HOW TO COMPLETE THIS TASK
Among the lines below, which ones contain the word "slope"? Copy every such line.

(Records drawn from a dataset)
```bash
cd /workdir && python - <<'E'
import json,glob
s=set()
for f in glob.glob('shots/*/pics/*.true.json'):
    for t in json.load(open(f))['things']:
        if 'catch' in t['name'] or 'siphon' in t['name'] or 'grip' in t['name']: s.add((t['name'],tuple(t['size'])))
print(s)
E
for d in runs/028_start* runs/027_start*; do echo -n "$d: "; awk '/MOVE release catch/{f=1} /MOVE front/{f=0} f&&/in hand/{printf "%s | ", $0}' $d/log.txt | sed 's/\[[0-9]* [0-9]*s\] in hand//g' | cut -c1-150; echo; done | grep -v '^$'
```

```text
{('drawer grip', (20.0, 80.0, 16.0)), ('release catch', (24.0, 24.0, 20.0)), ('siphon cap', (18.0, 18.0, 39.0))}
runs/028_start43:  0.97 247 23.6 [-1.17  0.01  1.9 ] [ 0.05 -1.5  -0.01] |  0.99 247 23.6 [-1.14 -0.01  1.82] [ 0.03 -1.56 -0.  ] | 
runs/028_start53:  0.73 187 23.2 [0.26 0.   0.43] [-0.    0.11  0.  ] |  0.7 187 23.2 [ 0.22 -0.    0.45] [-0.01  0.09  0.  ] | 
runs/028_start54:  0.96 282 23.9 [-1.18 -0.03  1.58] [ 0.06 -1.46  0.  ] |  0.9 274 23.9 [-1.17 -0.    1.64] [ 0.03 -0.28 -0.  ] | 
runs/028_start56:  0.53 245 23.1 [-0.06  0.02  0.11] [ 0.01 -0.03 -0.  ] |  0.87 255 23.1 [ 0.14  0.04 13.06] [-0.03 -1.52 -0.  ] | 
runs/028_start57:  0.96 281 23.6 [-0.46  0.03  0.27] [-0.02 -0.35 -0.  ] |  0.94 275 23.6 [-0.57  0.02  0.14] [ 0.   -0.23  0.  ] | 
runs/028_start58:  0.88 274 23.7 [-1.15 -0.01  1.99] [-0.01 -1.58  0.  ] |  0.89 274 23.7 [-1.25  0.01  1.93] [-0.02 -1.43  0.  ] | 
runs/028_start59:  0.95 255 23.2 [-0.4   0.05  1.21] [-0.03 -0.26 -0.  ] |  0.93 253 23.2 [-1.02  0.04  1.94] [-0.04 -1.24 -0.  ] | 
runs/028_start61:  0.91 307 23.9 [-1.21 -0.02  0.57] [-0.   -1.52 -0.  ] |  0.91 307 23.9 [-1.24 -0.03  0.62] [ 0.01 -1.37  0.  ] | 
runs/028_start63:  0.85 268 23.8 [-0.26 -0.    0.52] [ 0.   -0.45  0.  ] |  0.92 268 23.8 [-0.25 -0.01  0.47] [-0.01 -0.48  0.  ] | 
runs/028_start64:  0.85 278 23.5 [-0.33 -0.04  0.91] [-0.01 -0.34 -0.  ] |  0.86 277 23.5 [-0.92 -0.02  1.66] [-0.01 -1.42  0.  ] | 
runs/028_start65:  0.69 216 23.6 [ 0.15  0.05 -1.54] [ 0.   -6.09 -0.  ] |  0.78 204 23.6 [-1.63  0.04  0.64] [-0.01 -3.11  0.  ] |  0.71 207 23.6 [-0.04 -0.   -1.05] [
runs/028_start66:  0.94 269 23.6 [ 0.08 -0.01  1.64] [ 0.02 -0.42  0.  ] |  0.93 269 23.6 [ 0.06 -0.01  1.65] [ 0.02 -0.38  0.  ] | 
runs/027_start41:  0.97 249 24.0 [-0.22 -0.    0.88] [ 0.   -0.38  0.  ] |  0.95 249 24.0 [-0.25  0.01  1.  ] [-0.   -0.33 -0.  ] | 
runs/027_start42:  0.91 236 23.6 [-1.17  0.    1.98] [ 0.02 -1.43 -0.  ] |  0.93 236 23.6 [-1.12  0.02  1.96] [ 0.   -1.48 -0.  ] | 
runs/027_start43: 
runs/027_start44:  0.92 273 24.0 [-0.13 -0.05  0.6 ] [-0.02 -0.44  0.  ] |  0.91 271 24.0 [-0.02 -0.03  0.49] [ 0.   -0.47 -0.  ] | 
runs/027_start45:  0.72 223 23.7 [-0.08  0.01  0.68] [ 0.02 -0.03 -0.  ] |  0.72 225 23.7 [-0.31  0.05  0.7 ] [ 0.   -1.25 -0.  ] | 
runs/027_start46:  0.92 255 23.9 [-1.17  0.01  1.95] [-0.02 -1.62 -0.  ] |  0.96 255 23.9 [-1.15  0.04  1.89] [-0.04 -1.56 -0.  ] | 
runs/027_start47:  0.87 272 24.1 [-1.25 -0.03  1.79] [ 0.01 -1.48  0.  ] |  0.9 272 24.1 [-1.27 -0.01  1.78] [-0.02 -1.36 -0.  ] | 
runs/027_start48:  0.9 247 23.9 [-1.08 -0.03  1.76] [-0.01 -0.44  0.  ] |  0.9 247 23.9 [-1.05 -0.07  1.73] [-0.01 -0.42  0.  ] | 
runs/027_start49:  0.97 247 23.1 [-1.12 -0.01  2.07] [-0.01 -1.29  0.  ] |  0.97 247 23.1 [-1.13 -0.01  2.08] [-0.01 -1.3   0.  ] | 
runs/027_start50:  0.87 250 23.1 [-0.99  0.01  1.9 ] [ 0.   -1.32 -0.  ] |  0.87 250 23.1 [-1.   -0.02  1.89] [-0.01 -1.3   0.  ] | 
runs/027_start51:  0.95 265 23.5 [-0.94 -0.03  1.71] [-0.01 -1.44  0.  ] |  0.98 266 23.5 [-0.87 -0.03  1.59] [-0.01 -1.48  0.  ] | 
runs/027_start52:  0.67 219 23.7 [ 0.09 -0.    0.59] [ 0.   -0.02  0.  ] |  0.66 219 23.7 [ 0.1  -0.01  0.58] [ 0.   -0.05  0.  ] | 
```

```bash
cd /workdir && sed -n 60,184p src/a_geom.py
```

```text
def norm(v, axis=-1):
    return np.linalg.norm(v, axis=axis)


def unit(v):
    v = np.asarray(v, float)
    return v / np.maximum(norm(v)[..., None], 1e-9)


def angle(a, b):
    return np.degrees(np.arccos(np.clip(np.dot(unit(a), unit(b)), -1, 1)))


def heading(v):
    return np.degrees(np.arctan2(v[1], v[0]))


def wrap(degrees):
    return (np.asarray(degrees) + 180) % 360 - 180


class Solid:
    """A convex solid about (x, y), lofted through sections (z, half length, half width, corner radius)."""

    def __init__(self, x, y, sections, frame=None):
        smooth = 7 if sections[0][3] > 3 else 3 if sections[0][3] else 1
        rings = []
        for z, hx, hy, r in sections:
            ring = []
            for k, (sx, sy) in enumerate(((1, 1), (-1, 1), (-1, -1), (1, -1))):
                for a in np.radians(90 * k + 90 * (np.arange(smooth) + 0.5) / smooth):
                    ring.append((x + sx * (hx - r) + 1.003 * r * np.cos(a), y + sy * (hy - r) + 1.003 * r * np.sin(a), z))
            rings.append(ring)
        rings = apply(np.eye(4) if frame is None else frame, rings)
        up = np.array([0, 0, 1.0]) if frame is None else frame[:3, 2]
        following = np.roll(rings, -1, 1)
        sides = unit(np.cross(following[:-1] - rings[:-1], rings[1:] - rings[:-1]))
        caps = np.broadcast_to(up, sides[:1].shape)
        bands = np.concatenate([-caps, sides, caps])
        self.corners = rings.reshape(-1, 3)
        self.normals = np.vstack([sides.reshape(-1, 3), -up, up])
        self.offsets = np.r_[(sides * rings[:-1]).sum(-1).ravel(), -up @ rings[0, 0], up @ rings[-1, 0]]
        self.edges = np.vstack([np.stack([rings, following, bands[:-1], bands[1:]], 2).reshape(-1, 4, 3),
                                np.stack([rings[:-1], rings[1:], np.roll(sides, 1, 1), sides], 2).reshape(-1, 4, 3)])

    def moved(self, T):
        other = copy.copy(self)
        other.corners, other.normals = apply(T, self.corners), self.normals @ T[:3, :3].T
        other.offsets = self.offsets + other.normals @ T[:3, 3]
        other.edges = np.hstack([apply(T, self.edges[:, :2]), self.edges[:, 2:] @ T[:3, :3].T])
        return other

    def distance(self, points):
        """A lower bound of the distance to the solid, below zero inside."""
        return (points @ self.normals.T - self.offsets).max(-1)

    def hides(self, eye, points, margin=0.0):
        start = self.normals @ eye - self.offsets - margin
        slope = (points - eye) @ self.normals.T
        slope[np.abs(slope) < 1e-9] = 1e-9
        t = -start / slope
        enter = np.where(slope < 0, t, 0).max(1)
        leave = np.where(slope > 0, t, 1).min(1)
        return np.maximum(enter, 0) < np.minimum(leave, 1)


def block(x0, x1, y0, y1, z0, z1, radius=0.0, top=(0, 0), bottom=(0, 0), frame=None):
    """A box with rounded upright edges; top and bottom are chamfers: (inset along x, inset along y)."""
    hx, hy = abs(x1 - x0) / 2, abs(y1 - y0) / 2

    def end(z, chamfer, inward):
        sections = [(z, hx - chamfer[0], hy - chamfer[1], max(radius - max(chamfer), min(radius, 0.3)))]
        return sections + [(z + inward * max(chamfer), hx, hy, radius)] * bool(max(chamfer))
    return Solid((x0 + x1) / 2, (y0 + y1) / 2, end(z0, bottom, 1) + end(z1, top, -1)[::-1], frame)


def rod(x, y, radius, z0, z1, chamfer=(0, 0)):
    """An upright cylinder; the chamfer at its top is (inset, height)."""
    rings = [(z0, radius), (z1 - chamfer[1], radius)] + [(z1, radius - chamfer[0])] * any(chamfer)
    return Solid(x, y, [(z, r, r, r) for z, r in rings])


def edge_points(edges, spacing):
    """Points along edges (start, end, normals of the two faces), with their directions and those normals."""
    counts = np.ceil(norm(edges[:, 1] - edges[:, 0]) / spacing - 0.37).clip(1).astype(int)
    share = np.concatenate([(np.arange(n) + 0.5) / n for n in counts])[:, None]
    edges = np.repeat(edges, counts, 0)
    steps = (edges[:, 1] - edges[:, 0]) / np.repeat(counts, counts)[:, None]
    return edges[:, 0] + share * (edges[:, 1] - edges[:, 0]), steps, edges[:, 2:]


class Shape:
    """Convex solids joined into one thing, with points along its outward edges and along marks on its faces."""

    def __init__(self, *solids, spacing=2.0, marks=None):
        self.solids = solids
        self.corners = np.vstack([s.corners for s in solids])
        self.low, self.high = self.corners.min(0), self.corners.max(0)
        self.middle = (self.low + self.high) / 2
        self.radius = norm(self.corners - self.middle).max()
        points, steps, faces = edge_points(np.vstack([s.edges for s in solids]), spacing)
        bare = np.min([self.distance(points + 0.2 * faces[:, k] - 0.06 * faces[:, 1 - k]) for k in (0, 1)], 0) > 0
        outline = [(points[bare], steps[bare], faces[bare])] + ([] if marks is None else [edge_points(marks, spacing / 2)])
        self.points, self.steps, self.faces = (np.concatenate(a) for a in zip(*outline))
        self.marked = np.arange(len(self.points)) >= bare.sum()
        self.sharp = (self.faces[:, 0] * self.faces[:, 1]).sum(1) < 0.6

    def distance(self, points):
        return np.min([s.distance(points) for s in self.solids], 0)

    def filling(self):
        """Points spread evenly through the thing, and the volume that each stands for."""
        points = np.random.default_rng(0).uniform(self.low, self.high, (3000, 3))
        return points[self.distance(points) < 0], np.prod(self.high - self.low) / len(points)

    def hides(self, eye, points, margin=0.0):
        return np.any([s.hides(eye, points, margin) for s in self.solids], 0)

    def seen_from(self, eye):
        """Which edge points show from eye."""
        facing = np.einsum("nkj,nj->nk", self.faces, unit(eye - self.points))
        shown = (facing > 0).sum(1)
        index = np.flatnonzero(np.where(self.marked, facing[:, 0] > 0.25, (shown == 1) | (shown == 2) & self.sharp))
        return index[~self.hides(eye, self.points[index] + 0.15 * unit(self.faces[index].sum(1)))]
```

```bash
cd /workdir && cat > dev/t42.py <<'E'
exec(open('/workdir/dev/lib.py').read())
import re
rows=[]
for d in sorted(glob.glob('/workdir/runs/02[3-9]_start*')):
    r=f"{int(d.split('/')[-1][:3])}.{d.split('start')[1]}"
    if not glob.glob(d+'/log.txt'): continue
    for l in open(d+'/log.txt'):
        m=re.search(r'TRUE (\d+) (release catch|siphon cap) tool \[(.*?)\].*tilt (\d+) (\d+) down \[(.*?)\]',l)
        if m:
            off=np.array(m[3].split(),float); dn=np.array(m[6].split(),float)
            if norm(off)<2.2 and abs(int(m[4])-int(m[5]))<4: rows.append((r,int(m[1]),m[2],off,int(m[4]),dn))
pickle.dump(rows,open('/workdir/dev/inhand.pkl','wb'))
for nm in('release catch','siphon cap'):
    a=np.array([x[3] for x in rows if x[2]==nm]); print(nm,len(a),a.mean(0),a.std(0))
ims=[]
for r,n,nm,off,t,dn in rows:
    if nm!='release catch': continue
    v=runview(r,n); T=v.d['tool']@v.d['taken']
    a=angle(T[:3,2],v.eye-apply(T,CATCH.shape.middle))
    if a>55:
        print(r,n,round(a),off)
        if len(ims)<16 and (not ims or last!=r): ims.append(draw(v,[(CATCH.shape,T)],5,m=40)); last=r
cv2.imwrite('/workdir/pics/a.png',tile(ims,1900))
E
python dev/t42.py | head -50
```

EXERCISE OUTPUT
        slope = (points - eye) @ self.normals.T
        slope[np.abs(slope) < 1e-9] = 1e-9
        t = -start / slope
        enter = np.where(slope < 0, t, 0).max(1)
        leave = np.where(slope > 0, t, 1).min(1)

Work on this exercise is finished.